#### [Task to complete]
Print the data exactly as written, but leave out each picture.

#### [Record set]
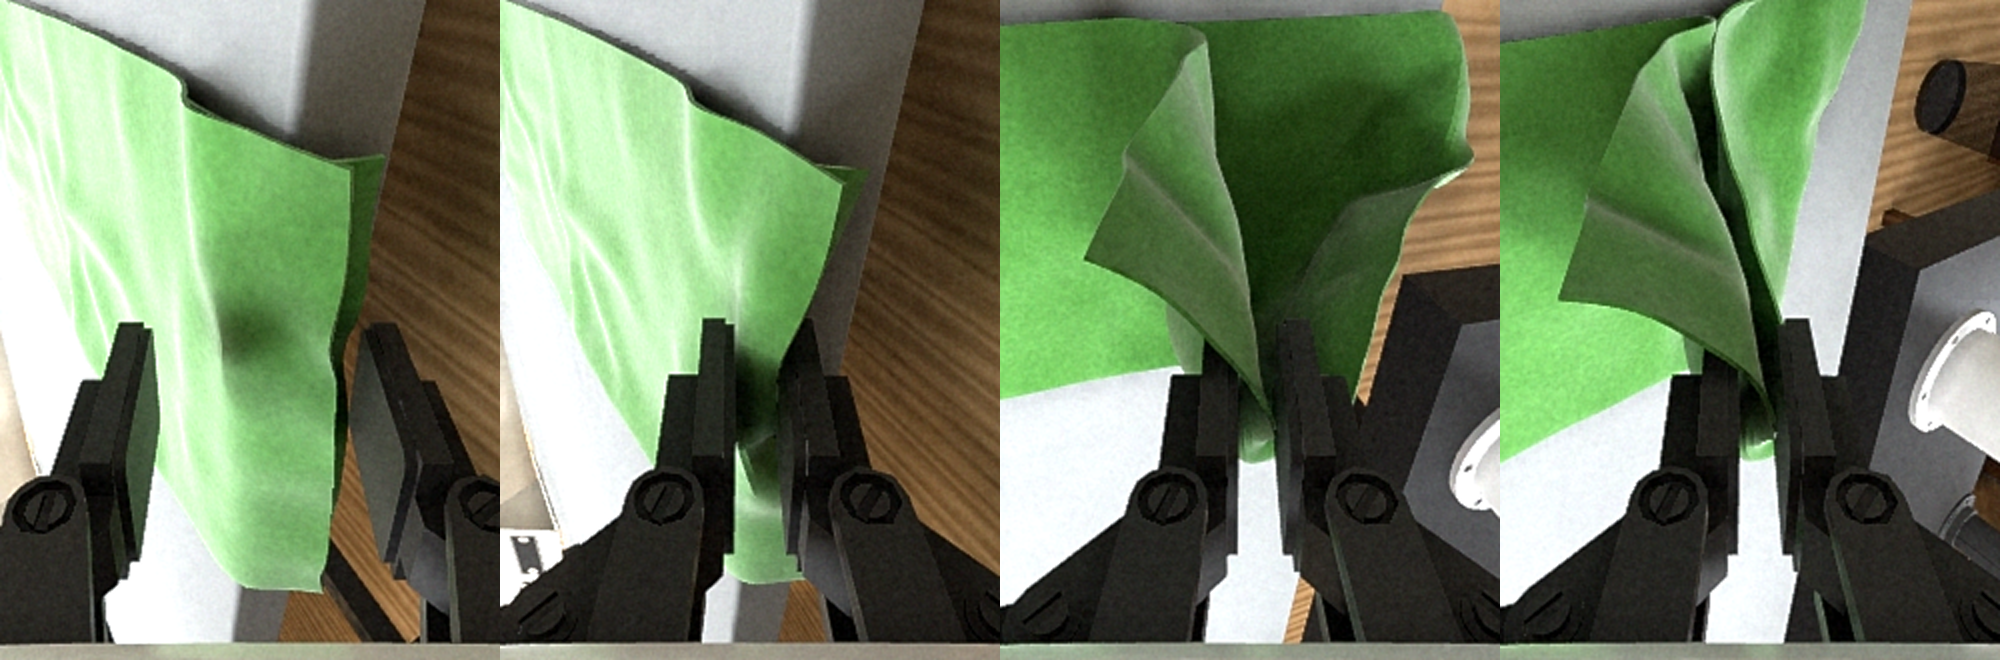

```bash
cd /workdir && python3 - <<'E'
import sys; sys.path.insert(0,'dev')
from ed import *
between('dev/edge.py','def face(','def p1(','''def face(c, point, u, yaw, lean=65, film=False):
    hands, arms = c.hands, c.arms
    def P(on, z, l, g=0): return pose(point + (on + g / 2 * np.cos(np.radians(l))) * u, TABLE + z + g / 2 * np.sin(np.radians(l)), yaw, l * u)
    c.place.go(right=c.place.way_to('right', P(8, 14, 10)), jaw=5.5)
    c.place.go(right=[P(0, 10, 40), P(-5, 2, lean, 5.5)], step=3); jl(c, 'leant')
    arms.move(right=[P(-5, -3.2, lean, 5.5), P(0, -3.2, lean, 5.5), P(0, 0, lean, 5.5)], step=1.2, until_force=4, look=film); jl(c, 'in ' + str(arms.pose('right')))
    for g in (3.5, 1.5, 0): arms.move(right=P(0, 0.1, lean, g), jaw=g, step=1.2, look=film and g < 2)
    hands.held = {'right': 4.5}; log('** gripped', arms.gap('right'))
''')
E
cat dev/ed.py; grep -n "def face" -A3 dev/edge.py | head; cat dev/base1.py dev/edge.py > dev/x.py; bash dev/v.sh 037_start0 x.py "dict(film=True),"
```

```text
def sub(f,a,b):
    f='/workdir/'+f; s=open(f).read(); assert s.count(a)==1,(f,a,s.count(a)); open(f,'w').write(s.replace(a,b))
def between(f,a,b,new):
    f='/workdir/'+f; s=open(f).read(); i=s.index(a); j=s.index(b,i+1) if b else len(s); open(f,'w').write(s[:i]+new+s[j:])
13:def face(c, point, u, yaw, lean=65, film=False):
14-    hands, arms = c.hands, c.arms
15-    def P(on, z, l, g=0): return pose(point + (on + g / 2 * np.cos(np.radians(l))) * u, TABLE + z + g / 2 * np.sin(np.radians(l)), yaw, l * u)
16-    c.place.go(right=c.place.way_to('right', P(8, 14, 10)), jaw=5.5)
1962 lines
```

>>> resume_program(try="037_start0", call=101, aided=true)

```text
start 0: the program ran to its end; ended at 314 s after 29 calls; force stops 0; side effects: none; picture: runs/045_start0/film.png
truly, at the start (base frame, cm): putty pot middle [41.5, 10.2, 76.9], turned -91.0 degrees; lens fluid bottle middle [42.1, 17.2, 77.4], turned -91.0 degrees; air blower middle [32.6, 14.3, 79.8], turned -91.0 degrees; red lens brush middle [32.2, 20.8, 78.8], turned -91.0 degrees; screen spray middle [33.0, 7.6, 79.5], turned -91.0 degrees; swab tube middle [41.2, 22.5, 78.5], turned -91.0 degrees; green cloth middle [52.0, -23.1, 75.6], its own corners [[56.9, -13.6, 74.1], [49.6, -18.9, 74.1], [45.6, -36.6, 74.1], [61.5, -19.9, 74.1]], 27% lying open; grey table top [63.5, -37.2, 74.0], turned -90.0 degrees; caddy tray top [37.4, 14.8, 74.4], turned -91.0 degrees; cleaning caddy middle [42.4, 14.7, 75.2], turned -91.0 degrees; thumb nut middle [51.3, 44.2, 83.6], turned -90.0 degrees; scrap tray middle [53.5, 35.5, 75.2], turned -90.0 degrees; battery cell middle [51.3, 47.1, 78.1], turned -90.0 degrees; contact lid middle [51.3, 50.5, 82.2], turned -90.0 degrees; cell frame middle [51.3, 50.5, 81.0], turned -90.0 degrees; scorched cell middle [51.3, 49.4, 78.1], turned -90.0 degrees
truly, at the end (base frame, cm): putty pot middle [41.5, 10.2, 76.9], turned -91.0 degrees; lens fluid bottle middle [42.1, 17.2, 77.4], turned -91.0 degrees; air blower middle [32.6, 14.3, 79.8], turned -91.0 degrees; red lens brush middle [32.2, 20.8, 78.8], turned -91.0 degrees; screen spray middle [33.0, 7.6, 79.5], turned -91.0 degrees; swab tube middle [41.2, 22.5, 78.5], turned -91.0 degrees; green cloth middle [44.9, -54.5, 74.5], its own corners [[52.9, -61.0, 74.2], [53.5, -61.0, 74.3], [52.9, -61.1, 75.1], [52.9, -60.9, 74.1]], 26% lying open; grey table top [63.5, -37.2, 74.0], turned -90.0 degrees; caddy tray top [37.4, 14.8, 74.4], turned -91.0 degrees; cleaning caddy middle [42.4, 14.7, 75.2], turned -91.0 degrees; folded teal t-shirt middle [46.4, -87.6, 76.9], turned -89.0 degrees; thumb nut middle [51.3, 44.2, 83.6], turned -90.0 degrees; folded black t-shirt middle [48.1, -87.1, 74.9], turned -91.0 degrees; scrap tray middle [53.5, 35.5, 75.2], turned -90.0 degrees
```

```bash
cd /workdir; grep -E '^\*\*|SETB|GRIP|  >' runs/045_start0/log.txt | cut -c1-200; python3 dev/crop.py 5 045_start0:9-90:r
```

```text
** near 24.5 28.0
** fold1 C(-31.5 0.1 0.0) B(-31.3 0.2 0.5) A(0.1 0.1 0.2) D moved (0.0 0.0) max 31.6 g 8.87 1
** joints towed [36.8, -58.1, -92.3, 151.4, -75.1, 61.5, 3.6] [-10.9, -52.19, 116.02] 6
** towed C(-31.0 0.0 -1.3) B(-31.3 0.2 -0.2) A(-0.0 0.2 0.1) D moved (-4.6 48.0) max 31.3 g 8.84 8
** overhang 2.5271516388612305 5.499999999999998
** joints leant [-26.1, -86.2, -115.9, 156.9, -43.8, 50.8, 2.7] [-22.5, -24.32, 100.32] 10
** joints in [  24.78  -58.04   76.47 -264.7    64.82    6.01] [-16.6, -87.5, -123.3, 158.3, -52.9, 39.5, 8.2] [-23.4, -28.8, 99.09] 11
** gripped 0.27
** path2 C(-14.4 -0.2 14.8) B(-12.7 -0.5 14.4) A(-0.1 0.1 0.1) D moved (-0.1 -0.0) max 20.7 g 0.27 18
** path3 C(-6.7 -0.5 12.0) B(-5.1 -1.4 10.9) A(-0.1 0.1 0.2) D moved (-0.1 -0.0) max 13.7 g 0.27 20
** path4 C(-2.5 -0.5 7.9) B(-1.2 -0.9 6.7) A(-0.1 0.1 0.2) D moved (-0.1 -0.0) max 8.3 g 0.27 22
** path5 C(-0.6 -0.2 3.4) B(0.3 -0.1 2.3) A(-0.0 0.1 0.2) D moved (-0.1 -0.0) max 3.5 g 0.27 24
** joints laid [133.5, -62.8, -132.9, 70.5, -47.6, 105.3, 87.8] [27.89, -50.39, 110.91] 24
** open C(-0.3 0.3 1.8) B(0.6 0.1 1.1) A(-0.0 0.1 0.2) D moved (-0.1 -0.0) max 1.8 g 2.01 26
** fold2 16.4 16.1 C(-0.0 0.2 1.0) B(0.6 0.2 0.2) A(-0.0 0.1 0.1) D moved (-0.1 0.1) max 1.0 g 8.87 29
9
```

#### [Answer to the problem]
```bash
cd /workdir && python3 - <<'E'
import sys; sys.path.insert(0,'dev')
from ed import *
between('dev/edge.py','def face(','def p1(','''def face(c, point, u, yaw, lean=65, film=False):
    hands, arms = c.hands, c.arms
    def P(on, z, l, g=0): return pose(point + (on + g / 2 * np.cos(np.radians(l))) * u, TABLE + z + g / 2 * np.sin(np.radians(l)), yaw, l * u)
    c.place.go(right=c.place.way_to('right', P(8, 14, 10)), jaw=5.5)
    c.place.go(right=[P(0, 10, 40), P(-5, 2, lean, 5.5)], step=3); jl(c, 'leant')
    arms.move(right=[P(-5, -3.2, lean, 5.5), P(0, -3.2, lean, 5.5), P(0, 0, lean, 5.5)], step=1.2, until_force=4, look=film); jl(c, 'in ' + str(arms.pose('right')))
    for g in (3.5, 1.5, 0): arms.move(right=P(0, 0.1, lean, g), jaw=g, step=1.2, look=film and g < 2)
    hands.held = {'right': 4.5}; log('** gripped', arms.gap('right'))
''')
E
cat dev/ed.py; grep -n "def face" -A3 dev/edge.py | head; cat dev/base1.py dev/edge.py > dev/x.py; bash dev/v.sh 037_start0 x.py "dict(film=True),"
```

```text
def sub(f,a,b):
    f='/workdir/'+f; s=open(f).read(); assert s.count(a)==1,(f,a,s.count(a)); open(f,'w').write(s.replace(a,b))
def between(f,a,b,new):
    f='/workdir/'+f; s=open(f).read(); i=s.index(a); j=s.index(b,i+1) if b else len(s); open(f,'w').write(s[:i]+new+s[j:])
13:def face(c, point, u, yaw, lean=65, film=False):
14-    hands, arms = c.hands, c.arms
15-    def P(on, z, l, g=0): return pose(point + (on + g / 2 * np.cos(np.radians(l))) * u, TABLE + z + g / 2 * np.sin(np.radians(l)), yaw, l * u)
16-    c.place.go(right=c.place.way_to('right', P(8, 14, 10)), jaw=5.5)
1962 lines
```

>>> resume_program(try="037_start0", call=101, aided=true)

```text
start 0: the program ran to its end; ended at 314 s after 29 calls; force stops 0; side effects: none; picture: runs/045_start0/film.png
truly, at the start (base frame, cm): putty pot middle [41.5, 10.2, 76.9], turned -91.0 degrees; lens fluid bottle middle [42.1, 17.2, 77.4], turned -91.0 degrees; air blower middle [32.6, 14.3, 79.8], turned -91.0 degrees; red lens brush middle [32.2, 20.8, 78.8], turned -91.0 degrees; screen spray middle [33.0, 7.6, 79.5], turned -91.0 degrees; swab tube middle [41.2, 22.5, 78.5], turned -91.0 degrees; green cloth middle [52.0, -23.1, 75.6], its own corners [[56.9, -13.6, 74.1], [49.6, -18.9, 74.1], [45.6, -36.6, 74.1], [61.5, -19.9, 74.1]], 27% lying open; grey table top [63.5, -37.2, 74.0], turned -90.0 degrees; caddy tray top [37.4, 14.8, 74.4], turned -91.0 degrees; cleaning caddy middle [42.4, 14.7, 75.2], turned -91.0 degrees; thumb nut middle [51.3, 44.2, 83.6], turned -90.0 degrees; scrap tray middle [53.5, 35.5, 75.2], turned -90.0 degrees; battery cell middle [51.3, 47.1, 78.1], turned -90.0 degrees; contact lid middle [51.3, 50.5, 82.2], turned -90.0 degrees; cell frame middle [51.3, 50.5, 81.0], turned -90.0 degrees; scorched cell middle [51.3, 49.4, 78.1], turned -90.0 degrees
truly, at the end (base frame, cm): putty pot middle [41.5, 10.2, 76.9], turned -91.0 degrees; lens fluid bottle middle [42.1, 17.2, 77.4], turned -91.0 degrees; air blower middle [32.6, 14.3, 79.8], turned -91.0 degrees; red lens brush middle [32.2, 20.8, 78.8], turned -91.0 degrees; screen spray middle [33.0, 7.6, 79.5], turned -91.0 degrees; swab tube middle [41.2, 22.5, 78.5], turned -91.0 degrees; green cloth middle [44.9, -54.5, 74.5], its own corners [[52.9, -61.0, 74.2], [53.5, -61.0, 74.3], [52.9, -61.1, 75.1], [52.9, -60.9, 74.1]], 26% lying open; grey table top [63.5, -37.2, 74.0], turned -90.0 degrees; caddy tray top [37.4, 14.8, 74.4], turned -91.0 degrees; cleaning caddy middle [42.4, 14.7, 75.2], turned -91.0 degrees; folded teal t-shirt middle [46.4, -87.6, 76.9], turned -89.0 degrees; thumb nut middle [51.3, 44.2, 83.6], turned -90.0 degrees; folded black t-shirt middle [48.1, -87.1, 74.9], turned -91.0 degrees; scrap tray middle [53.5, 35.5, 75.2], turned -90.0 degrees
```

```bash
cd /workdir; grep -E '^\*\*|SETB|GRIP|  >' runs/045_start0/log.txt | cut -c1-200; python3 dev/crop.py 5 045_start0:9-90:r
```

```text
** near 24.5 28.0
** fold1 C(-31.5 0.1 0.0) B(-31.3 0.2 0.5) A(0.1 0.1 0.2) D moved (0.0 0.0) max 31.6 g 8.87 1
** joints towed [36.8, -58.1, -92.3, 151.4, -75.1, 61.5, 3.6] [-10.9, -52.19, 116.02] 6
** towed C(-31.0 0.0 -1.3) B(-31.3 0.2 -0.2) A(-0.0 0.2 0.1) D moved (-4.6 48.0) max 31.3 g 8.84 8
** overhang 2.5271516388612305 5.499999999999998
** joints leant [-26.1, -86.2, -115.9, 156.9, -43.8, 50.8, 2.7] [-22.5, -24.32, 100.32] 10
** joints in [  24.78  -58.04   76.47 -264.7    64.82    6.01] [-16.6, -87.5, -123.3, 158.3, -52.9, 39.5, 8.2] [-23.4, -28.8, 99.09] 11
** gripped 0.27
** path2 C(-14.4 -0.2 14.8) B(-12.7 -0.5 14.4) A(-0.1 0.1 0.1) D moved (-0.1 -0.0) max 20.7 g 0.27 18
** path3 C(-6.7 -0.5 12.0) B(-5.1 -1.4 10.9) A(-0.1 0.1 0.2) D moved (-0.1 -0.0) max 13.7 g 0.27 20
** path4 C(-2.5 -0.5 7.9) B(-1.2 -0.9 6.7) A(-0.1 0.1 0.2) D moved (-0.1 -0.0) max 8.3 g 0.27 22
** path5 C(-0.6 -0.2 3.4) B(0.3 -0.1 2.3) A(-0.0 0.1 0.2) D moved (-0.1 -0.0) max 3.5 g 0.27 24
** joints laid [133.5, -62.8, -132.9, 70.5, -47.6, 105.3, 87.8] [27.89, -50.39, 110.91] 24
** open C(-0.3 0.3 1.8) B(0.6 0.1 1.1) A(-0.0 0.1 0.2) D moved (-0.1 -0.0) max 1.8 g 2.01 26
** fold2 16.4 16.1 C(-0.0 0.2 1.0) B(0.6 0.2 0.2) A(-0.0 0.1 0.1) D moved (-0.1 0.1) max 1.0 g 8.87 29
9
```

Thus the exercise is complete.